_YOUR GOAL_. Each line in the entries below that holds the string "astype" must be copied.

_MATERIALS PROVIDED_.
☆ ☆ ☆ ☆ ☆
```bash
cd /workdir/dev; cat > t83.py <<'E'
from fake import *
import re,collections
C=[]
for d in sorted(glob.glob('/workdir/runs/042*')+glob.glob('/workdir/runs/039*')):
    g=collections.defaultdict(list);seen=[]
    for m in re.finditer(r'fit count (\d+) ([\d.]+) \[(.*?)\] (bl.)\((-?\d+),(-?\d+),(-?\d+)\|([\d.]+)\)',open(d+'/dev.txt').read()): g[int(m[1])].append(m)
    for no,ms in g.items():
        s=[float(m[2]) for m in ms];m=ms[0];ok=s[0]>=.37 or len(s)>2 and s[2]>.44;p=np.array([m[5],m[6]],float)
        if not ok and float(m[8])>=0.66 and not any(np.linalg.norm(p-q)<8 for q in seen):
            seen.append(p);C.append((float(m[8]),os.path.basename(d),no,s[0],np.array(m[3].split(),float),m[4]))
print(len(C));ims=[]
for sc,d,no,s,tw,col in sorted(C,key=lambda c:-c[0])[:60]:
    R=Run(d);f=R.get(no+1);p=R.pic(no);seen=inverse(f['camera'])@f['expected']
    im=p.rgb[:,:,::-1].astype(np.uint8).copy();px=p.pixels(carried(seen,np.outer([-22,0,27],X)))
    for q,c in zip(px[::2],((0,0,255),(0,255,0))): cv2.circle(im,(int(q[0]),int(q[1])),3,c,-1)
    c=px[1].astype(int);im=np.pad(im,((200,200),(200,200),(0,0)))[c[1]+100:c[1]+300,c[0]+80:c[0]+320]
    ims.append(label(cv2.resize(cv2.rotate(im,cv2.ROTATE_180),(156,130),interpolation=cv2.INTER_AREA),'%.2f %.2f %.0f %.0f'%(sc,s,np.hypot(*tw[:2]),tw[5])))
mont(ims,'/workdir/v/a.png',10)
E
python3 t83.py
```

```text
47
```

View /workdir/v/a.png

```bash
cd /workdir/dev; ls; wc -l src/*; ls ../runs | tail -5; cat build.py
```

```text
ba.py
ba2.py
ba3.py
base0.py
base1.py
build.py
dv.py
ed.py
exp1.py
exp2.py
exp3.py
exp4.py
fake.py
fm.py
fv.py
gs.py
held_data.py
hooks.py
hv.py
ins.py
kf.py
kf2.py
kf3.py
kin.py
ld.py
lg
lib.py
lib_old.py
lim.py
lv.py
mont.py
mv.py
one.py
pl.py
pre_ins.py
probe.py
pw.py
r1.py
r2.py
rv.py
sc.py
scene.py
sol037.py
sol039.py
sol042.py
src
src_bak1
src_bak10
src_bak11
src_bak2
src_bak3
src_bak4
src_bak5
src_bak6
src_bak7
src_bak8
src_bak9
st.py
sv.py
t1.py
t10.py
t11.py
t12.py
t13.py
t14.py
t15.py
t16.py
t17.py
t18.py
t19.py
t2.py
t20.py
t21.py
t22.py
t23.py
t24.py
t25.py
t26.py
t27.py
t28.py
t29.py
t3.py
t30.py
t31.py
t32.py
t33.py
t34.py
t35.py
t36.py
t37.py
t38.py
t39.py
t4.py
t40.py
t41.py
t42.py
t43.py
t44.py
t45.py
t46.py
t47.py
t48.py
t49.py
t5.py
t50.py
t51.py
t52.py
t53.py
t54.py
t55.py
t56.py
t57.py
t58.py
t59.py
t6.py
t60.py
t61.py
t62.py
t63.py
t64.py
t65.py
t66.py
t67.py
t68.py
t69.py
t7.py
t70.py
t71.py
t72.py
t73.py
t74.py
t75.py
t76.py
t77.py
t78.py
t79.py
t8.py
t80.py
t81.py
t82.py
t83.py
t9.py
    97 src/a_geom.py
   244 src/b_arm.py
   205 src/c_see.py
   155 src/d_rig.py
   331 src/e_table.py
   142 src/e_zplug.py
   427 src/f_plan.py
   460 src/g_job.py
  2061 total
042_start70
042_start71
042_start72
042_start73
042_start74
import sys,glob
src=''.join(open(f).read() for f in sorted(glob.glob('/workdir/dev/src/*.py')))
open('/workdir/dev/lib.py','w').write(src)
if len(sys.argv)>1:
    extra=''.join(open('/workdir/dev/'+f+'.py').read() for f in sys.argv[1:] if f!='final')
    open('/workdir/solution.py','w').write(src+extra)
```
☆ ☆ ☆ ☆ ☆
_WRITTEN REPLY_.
    im=p.rgb[:,:,::-1].astype(np.uint8).copy();px=p.pixels(carried(seen,np.outer([-22,0,27],X)))
    c=px[1].astype(int);im=np.pad(im,((200,200),(200,200),(0,0)))[c[1]+100:c[1]+300,c[0]+80:c[0]+320]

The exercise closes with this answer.